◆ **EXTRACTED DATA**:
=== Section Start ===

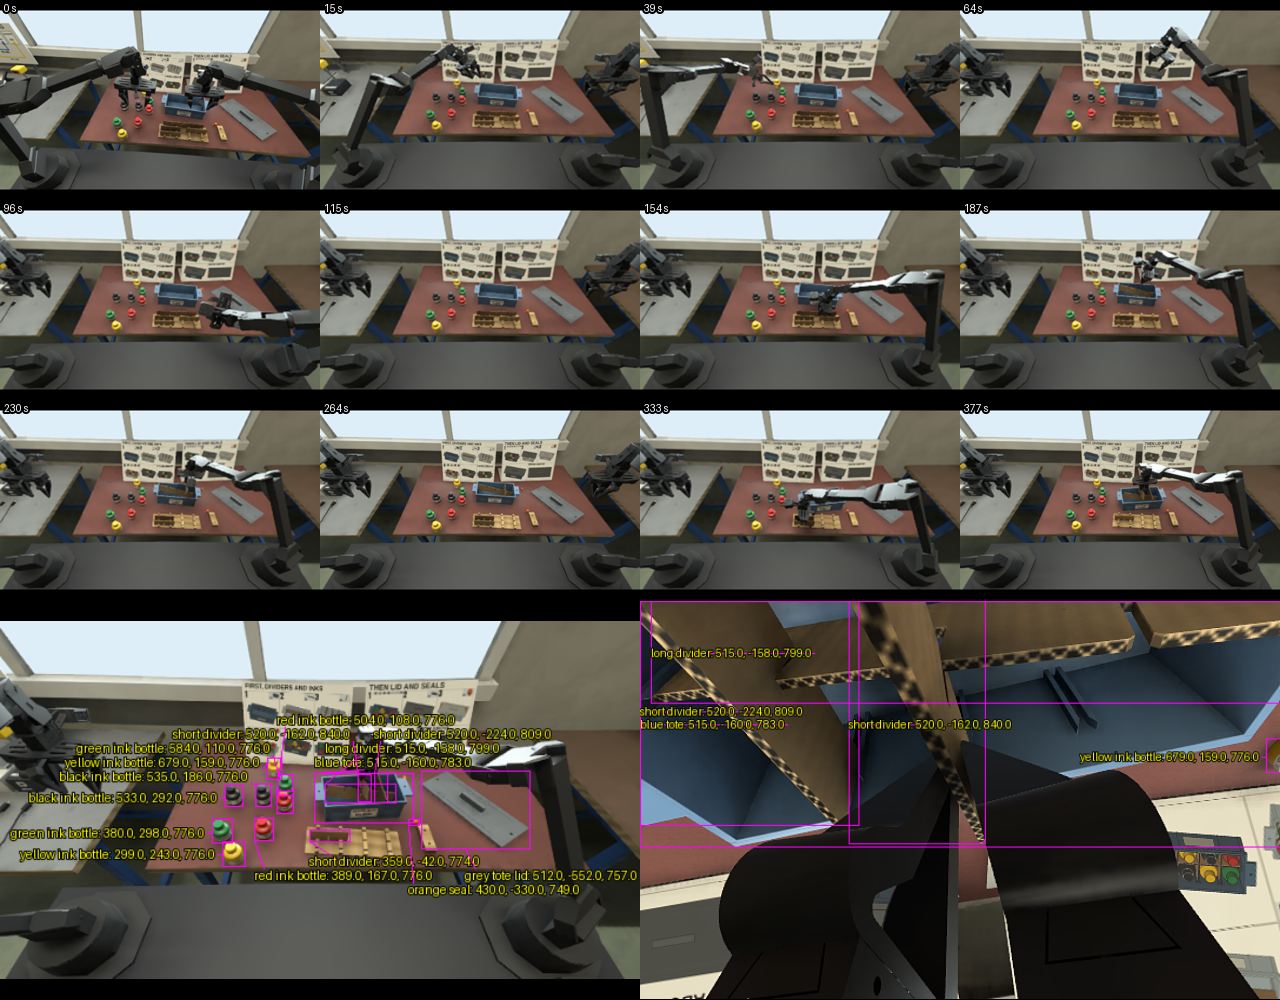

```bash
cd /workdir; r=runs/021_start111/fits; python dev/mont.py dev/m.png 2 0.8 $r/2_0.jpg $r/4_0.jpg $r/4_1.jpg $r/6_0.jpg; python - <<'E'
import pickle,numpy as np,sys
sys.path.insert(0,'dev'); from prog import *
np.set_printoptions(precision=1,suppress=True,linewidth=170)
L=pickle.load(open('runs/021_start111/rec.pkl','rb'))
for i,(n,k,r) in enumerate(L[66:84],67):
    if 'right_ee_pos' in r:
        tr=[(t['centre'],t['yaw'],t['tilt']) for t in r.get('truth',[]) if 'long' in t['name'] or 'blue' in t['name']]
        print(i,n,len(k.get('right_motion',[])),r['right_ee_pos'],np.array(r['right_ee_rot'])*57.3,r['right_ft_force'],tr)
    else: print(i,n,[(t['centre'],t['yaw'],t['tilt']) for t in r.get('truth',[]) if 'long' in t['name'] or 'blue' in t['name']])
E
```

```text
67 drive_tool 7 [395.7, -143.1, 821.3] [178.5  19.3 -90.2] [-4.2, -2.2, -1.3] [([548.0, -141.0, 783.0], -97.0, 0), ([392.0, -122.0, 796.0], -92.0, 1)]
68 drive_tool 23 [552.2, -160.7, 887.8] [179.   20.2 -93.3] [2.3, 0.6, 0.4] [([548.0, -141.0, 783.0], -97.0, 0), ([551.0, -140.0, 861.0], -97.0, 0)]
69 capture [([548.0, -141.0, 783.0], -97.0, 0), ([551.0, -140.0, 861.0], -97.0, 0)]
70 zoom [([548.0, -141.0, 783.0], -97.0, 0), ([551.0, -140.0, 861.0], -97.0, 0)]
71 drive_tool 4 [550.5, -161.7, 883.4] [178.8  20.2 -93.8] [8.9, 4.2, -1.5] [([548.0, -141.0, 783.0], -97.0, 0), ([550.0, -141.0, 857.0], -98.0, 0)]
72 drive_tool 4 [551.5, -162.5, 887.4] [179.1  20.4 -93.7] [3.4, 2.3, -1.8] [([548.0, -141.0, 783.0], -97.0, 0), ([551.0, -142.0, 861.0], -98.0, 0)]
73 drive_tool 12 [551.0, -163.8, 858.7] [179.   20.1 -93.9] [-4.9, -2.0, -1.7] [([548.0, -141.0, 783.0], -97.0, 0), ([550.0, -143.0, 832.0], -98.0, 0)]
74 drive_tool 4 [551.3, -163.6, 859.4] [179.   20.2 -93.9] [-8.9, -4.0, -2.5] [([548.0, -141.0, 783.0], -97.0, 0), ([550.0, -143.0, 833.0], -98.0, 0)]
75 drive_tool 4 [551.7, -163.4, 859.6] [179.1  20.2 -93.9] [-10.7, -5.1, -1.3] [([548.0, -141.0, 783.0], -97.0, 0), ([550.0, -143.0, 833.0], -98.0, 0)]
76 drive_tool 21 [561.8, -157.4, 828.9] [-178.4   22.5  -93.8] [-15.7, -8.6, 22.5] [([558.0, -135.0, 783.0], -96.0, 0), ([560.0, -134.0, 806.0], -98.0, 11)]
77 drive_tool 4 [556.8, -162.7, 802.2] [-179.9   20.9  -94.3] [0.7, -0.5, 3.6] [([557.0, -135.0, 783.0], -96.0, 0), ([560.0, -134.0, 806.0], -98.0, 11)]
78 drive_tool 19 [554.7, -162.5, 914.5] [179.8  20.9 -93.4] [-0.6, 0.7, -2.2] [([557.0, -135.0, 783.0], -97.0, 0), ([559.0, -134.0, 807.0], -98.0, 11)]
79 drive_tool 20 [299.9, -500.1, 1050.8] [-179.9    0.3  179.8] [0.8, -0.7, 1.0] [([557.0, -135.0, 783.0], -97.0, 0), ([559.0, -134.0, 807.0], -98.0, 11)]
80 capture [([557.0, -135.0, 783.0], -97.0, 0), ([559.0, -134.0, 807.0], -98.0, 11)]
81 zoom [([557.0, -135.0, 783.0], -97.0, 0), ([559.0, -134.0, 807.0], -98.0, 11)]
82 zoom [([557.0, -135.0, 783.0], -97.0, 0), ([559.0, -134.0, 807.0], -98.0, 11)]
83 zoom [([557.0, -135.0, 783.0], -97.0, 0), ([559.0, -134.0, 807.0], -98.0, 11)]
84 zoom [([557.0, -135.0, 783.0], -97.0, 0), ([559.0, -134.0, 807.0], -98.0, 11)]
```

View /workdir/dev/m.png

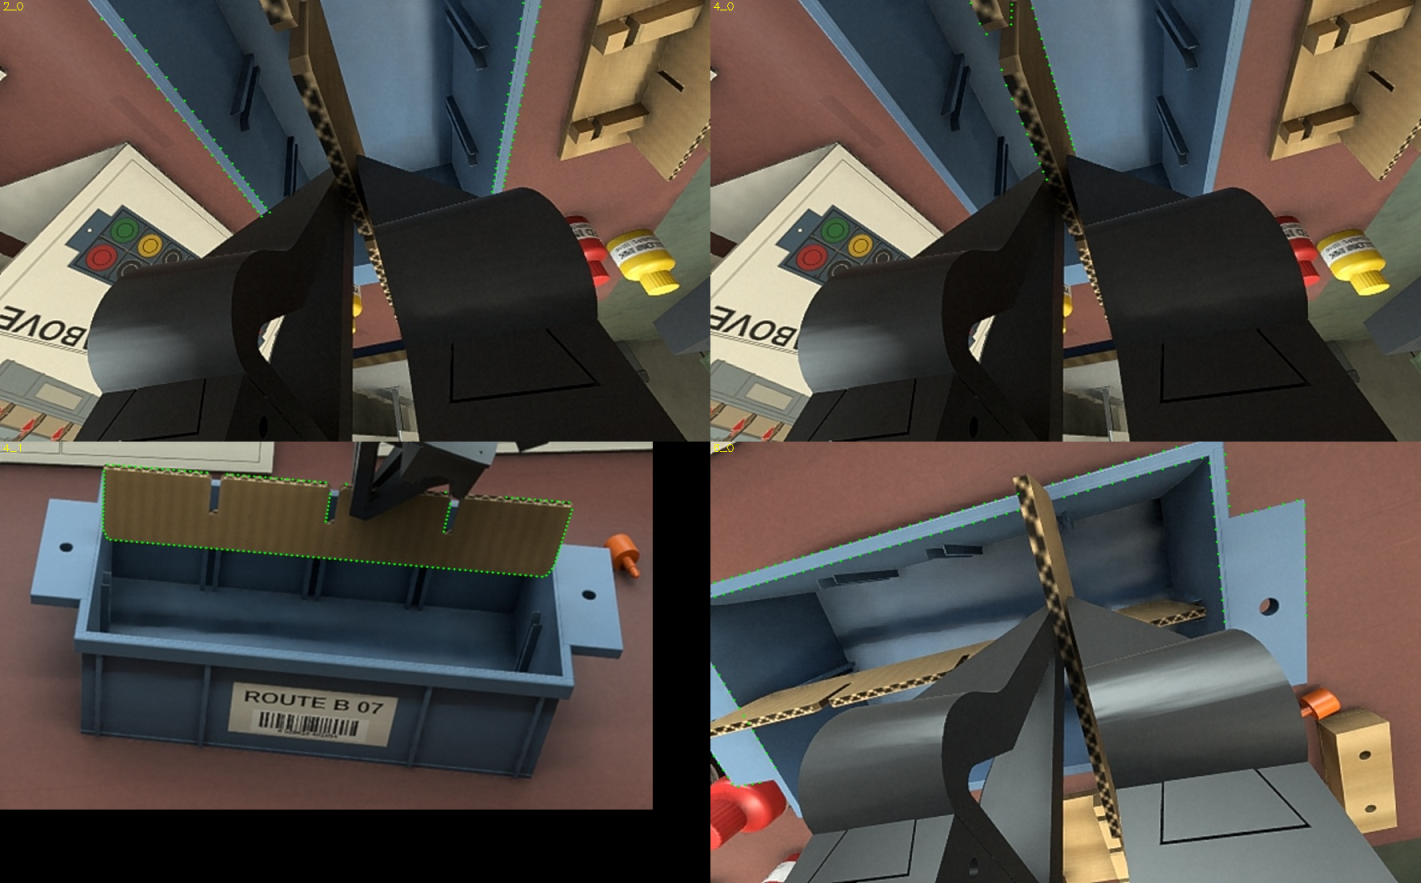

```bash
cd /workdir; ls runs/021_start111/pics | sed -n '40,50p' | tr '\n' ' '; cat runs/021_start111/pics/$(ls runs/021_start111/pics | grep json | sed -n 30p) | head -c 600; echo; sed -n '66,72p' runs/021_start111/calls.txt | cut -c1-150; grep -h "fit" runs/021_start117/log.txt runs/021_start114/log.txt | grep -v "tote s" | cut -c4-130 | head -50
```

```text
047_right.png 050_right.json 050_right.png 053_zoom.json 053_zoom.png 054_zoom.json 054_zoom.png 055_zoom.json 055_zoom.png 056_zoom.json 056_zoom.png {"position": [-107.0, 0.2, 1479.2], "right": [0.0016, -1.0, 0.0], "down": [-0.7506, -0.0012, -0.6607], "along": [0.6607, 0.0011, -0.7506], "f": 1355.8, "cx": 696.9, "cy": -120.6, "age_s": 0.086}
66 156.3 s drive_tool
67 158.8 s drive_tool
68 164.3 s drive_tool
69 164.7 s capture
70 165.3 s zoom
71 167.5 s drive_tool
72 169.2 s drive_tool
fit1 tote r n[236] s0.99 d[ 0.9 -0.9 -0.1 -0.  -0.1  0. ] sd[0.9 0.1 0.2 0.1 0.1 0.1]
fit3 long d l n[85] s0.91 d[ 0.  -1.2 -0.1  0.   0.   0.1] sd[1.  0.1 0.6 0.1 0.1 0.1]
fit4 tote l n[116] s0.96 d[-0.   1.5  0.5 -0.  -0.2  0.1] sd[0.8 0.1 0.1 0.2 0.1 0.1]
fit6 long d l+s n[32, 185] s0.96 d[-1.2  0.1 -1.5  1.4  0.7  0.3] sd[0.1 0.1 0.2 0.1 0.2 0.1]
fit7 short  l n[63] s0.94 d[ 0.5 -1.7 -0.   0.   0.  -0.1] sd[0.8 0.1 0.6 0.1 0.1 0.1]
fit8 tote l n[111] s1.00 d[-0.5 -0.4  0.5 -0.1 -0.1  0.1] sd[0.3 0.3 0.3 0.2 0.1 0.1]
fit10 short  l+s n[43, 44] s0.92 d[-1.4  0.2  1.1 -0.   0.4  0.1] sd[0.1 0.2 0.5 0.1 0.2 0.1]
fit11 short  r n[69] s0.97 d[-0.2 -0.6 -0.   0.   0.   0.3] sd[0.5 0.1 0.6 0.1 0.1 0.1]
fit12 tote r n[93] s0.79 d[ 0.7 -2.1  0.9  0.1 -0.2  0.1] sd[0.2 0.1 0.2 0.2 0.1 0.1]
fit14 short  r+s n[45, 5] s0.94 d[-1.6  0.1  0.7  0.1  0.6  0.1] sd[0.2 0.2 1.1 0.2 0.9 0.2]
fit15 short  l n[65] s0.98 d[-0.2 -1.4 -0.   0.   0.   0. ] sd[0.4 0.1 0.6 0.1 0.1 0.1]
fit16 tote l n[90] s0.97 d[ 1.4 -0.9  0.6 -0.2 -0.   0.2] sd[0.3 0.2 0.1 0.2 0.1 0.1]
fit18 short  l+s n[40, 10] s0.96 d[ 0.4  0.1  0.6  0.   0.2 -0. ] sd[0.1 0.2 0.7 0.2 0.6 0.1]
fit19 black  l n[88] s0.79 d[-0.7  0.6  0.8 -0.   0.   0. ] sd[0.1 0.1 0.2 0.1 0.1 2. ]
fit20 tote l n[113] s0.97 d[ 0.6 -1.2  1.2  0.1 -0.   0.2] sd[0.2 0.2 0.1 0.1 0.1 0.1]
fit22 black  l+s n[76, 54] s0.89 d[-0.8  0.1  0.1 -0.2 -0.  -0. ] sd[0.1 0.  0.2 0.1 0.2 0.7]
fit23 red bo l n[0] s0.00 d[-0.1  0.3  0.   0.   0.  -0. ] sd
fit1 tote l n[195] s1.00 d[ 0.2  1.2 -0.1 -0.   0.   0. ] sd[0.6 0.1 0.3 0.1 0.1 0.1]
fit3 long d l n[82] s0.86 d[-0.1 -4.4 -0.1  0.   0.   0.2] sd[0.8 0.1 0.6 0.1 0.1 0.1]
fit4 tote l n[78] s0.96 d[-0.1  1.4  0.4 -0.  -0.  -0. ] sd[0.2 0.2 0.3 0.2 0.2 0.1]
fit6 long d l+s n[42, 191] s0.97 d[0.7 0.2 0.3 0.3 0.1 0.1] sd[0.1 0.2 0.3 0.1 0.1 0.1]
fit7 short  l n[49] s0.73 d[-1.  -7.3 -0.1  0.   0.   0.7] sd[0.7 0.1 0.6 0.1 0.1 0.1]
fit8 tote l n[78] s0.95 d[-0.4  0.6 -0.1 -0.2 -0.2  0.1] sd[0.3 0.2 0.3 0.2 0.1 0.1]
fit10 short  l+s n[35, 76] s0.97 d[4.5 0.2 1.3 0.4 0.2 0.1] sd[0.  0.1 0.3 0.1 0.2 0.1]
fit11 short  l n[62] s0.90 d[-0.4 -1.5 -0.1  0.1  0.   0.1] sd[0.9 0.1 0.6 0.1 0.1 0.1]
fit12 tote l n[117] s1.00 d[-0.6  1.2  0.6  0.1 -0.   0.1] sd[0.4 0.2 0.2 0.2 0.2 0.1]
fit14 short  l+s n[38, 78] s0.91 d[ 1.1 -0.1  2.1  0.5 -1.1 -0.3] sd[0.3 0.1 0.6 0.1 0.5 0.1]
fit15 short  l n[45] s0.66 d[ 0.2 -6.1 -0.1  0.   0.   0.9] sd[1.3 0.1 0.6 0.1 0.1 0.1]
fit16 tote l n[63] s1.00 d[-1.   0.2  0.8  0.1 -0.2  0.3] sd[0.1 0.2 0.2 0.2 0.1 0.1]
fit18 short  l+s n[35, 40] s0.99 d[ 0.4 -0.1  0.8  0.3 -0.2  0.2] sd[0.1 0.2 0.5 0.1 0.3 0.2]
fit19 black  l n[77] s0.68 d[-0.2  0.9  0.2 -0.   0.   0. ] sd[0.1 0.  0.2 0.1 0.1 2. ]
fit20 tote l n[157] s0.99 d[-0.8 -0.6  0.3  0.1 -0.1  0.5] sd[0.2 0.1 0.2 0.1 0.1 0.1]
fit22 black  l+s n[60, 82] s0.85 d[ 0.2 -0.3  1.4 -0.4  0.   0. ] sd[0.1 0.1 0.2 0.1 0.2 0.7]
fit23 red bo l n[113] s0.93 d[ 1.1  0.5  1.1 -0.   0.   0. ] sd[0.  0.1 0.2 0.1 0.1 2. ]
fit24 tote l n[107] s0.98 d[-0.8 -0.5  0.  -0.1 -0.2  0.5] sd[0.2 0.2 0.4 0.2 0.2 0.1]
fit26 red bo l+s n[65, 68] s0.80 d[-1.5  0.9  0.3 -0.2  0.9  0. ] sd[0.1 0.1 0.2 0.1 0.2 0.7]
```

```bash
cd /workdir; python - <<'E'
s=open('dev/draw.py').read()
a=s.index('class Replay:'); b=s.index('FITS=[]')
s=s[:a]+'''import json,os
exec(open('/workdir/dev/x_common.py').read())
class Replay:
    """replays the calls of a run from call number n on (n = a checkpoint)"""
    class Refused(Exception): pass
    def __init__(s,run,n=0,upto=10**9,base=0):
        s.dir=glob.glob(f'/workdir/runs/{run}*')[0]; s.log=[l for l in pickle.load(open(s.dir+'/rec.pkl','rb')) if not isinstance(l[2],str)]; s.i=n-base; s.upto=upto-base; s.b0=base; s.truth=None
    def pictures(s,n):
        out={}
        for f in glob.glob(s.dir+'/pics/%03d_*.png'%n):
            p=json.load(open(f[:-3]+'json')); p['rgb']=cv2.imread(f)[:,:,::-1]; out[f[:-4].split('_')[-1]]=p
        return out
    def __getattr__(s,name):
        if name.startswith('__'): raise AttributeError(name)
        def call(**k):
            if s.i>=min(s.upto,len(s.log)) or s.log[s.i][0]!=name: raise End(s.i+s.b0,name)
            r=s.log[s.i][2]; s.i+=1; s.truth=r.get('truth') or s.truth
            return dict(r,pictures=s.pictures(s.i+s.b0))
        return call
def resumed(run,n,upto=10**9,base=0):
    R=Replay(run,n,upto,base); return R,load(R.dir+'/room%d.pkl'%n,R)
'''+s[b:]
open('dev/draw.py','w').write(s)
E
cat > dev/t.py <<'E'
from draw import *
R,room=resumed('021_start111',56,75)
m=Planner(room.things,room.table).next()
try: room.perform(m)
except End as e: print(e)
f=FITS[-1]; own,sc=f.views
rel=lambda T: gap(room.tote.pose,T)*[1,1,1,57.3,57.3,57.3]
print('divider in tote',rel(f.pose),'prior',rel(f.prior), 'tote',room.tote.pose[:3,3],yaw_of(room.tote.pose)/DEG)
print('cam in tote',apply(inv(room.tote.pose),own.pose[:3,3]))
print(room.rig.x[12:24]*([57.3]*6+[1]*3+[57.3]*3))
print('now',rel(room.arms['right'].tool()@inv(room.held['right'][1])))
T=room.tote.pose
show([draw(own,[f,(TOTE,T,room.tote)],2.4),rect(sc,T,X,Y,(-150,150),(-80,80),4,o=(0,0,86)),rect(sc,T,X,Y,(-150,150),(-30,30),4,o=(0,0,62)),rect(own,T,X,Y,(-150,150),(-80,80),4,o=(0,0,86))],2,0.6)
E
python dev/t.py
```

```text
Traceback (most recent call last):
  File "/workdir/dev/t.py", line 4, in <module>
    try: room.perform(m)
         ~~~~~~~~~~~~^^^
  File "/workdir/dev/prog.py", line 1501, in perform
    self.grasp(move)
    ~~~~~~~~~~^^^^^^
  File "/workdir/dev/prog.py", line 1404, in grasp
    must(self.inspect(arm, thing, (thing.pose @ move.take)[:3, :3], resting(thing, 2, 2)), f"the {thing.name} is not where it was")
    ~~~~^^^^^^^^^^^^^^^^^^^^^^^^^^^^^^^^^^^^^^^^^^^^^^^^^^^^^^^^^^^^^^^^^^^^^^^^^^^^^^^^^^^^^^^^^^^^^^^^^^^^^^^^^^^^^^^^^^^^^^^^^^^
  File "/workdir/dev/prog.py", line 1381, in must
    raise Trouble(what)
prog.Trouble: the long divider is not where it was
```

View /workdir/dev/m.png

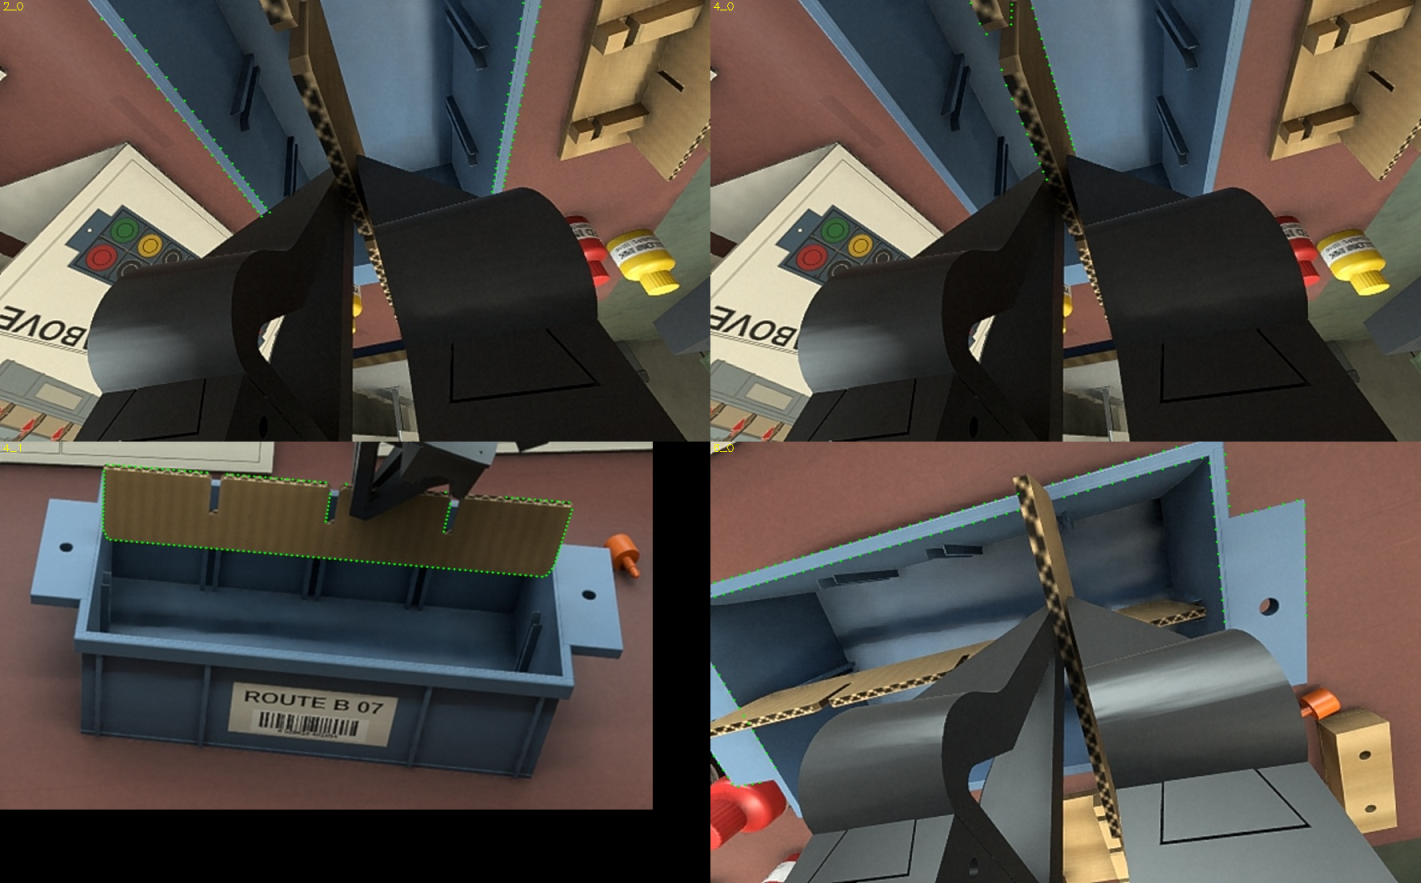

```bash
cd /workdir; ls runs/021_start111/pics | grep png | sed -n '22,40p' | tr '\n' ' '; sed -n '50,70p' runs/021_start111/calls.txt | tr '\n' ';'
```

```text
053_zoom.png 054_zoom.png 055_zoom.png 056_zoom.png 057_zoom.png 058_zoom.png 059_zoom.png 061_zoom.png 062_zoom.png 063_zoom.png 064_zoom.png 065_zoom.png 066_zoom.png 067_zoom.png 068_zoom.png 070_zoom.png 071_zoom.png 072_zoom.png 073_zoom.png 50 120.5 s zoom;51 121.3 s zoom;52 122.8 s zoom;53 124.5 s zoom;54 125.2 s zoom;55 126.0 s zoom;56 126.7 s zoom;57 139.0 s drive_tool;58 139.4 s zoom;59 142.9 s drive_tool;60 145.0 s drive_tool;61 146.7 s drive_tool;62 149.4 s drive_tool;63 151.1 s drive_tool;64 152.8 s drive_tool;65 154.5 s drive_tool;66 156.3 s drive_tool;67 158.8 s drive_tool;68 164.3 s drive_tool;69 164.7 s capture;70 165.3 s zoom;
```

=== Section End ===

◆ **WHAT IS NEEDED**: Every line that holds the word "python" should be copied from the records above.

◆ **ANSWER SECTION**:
cd /workdir; r=runs/021_start111/fits; python dev/mont.py dev/m.png 2 0.8 $r/2_0.jpg $r/4_0.jpg $r/4_1.jpg $r/6_0.jpg; python - <<'E'
cd /workdir; python - <<'E'
python dev/t.py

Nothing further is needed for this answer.